Pages

Saturday, August 20, 2011

Guru Nawawi Gabus; Loyalitas Tak Berbatas

Namanya Nawawi. Asalnya dari kampung Gabus. Karena ada dua Nawawi di pondok kami, kami memanggilnya Nawawi Gabus. Nawawi yang satunya adalah guru Nawawi, putera Ujungharapan tamatan Gontor dan jago menulis khat. Jarak antara kedua Nawawi itu sebenarnya agak jauh, Tapi karena keduanya kemudian menjadi guru di pondok kami, maka harus ada panggilan yang membedakan keduanya. 


Ia memang anak Gabus asli. Sebuah kampung di daerah Bekasi Utara yang terkenal dengan para jawaranya. Kesan bahwa dia berasal dari "kampung para jawara" memang tidak berlebihan. Orangnya berani, tidak takut pada siapapun. Apalagi kalau ada yang menantang berkelahi. Jangan harap dia mundur sebelum yang menantang minta maaf atau kalah. Pendek kata, Nawawi memang andalan (baca becking) teman-teman apabila kalau ada potensi gangguan dari pihak lain terhadap pondok pesantren tercinta. Tidak mengherankan ia diserahi tugas sebagai keamanan di organisasi santri.

Namun, meskipun dikenal berasal dari kampung jagoan, hormat Nawawi kepada guru sangat tinggi.  Loyalitasnya kepada Pak Kiai seperti tiada duanya. Barang siapa yang pernah membaca buku/kitab Ta'lim Muta'allim, kitab masyhur tentang adab murid dalam belajar, mungkin bisa melihat contohnya pada Nawawi, Hormat pada gurunya, Pak Kiai, diiringi juga hormat pada keluarganya.
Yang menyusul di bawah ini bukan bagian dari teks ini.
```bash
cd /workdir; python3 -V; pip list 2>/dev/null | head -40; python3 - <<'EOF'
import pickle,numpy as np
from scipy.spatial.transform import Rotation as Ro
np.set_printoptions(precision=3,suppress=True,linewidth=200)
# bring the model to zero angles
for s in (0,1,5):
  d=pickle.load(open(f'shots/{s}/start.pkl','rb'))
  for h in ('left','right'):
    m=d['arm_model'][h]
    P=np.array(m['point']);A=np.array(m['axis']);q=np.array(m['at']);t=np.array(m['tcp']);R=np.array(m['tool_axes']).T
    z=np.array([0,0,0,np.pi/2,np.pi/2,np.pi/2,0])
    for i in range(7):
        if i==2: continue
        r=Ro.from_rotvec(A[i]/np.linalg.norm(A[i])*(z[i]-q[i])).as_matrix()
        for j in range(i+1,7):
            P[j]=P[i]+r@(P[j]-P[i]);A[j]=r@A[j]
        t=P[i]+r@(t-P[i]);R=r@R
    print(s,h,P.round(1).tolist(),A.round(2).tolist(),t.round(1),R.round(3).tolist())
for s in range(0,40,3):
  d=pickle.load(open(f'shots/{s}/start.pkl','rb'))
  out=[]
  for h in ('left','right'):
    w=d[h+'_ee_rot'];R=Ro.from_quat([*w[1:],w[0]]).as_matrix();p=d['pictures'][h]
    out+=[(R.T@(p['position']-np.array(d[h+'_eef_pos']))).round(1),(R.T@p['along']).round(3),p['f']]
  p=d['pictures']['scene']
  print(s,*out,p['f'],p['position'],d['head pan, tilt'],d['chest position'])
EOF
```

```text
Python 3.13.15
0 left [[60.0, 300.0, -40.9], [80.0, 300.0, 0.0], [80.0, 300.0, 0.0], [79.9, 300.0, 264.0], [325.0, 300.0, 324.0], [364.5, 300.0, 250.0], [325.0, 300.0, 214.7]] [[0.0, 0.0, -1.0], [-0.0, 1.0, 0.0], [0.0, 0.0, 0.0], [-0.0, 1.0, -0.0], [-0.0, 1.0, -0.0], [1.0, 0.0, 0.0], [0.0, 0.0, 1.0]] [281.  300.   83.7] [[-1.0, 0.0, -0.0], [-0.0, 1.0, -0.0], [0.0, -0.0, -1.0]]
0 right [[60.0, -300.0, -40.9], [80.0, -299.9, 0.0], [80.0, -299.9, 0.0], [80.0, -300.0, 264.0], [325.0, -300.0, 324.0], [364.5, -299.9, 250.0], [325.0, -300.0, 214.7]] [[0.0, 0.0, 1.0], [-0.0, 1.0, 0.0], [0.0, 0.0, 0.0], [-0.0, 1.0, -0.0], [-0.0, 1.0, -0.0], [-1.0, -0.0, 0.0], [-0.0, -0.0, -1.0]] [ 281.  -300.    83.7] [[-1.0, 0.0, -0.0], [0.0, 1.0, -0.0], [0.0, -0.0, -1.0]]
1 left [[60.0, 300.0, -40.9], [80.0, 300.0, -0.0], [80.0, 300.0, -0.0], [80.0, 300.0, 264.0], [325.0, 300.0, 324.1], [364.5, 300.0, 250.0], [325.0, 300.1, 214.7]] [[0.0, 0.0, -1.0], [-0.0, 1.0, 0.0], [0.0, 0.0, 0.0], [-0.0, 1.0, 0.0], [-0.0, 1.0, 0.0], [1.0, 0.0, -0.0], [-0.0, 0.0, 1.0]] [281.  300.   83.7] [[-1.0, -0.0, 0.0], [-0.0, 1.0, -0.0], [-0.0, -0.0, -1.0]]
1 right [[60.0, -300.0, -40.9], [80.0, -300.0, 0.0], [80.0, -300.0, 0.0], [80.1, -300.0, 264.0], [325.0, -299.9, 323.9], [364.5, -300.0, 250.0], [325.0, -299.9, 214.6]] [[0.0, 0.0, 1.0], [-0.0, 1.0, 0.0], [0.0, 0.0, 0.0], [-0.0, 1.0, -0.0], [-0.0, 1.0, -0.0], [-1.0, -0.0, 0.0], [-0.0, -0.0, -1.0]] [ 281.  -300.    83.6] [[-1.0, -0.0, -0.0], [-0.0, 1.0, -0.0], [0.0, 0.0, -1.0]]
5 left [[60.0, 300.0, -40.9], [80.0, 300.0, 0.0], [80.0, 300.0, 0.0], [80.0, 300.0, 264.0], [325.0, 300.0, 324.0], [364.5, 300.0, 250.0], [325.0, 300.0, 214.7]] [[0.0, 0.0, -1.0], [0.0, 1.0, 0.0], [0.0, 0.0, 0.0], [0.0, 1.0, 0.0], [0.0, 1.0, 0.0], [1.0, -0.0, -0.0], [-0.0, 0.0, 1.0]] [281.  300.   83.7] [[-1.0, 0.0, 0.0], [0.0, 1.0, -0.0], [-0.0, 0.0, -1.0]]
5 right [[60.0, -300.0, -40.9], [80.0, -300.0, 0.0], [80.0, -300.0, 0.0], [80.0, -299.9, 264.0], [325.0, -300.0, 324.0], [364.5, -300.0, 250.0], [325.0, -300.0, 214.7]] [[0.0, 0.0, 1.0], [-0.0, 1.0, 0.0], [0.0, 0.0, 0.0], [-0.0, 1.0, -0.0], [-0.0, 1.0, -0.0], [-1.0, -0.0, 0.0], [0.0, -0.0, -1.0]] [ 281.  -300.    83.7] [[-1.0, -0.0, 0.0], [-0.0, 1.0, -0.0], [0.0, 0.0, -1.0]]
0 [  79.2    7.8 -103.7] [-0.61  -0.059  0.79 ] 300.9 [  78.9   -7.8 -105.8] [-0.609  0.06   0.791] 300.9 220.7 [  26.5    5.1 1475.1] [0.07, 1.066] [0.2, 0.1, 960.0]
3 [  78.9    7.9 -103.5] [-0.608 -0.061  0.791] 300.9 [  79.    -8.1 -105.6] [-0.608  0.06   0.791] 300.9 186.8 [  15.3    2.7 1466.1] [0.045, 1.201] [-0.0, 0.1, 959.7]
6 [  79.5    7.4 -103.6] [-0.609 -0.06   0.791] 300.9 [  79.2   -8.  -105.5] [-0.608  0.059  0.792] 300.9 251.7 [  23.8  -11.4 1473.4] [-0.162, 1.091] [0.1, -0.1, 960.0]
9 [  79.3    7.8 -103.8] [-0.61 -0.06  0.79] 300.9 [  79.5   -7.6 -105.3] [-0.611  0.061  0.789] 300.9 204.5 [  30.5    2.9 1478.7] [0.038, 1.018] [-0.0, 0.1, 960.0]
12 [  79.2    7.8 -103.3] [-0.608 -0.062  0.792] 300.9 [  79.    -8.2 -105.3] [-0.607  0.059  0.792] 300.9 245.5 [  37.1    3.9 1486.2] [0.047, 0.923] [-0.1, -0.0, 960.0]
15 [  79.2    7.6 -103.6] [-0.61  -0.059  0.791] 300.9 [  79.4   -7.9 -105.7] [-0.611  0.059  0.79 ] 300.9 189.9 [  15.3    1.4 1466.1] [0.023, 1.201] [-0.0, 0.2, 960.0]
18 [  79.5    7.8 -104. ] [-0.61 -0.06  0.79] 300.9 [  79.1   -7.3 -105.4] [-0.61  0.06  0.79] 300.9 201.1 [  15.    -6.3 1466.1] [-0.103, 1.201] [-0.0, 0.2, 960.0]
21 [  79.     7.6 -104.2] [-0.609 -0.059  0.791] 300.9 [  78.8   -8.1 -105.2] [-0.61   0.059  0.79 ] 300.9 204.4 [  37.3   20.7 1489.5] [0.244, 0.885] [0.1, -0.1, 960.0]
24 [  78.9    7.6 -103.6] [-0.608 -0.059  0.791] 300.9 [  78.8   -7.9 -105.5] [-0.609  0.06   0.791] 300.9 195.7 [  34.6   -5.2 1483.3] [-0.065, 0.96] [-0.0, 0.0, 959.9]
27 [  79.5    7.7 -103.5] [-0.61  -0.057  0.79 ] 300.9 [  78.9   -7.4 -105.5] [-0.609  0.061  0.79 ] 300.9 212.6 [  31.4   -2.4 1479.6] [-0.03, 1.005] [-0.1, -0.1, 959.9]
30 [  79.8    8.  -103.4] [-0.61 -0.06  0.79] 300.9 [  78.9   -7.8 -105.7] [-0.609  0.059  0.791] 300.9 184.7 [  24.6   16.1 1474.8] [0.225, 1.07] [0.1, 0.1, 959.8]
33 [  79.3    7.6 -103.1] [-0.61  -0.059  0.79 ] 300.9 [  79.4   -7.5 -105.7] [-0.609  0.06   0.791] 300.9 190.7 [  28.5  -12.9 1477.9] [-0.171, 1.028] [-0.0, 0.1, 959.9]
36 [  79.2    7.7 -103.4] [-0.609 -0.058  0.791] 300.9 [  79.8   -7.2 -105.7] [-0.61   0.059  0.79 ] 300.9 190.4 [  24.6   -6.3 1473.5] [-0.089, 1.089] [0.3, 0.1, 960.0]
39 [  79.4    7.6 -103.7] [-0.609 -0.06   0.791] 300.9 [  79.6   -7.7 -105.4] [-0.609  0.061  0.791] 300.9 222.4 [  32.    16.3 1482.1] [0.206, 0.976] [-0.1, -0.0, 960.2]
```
Bisa jadi karena sebab itu pula kesetiaan Nawawi terhadap pondok kami tidak pernah luntur. Ia tetap aktif di berbagai organisasi dan kepanitiaan di bawah naungan pondok kami, Attaqwa Ujungharapan. Namanya selalu muncul sebagai kepala sekolah di berbagai cabang yayasan Attaqwa, di kepengurusan alumni, dalam panitia maulid masjid pusat. Pernah Nawawi berada dalam satu kepengurusan IKAA bersama istrinya tercinta. Dan bahkan sebelum wafatnya awal tahun 2011 ia masih aktif bekerja sebagai seksi pencari dana untuk kepanitiaan renovasi masjid Attaqwa.

Sepak terjang Nawawi sebagai guru di Attaqwa barangkali hanya bisa disaingi oleh gurunya sendiri, Guru Natsir. Sampai akhir hidupnya ia tercatat sebagai guru di Madrasah Tsanawiyah Attaqwa Pusat. Sebelumnya, ibarat pesilat, ia telah malang melintang  di dunia persekolahan di lingkungan yayasan Attaqwa, yayasan yang menjadi pelindung sekolah dan pondok kami. ia tidak pernah putus ada dan mengeluh. ia selalu mencari pcara agar sekolahnya maju dan tidak kalah bersaing dengan sekolah milik pemerintah. Karena kreatifitasnya, Ia pernah dimarahi Pak Kiai karena mau mengubah waktu belajar madrasah ibidaiyyah yang dipimpinnya menjadi sore hari. Keluarlah perkataan Pak Kiai yang masih diingatnya sampai saat ini: "Murid yang belajar pagi, meskipun cuma 3 orang itu murid elu asli. Sedangkan murid yang belajar sore, meskipun jumlahnya banyak, adalah murid pinjaman". Sontak Nawawi mengurungkan niatnya dan akhirnya menetapkan waktu belajar untuk madrasah Ibtidaiyyah Attaqwa Babelan tetap pagi meskipun muridnya sedikit. Dengan kerja kerasnya mempertahankan kualitas belajar dan kedisiplinan, akhirnya madrasah itu jadi ramai dan jumlah siswanya sama ramainya dengan SD negeri.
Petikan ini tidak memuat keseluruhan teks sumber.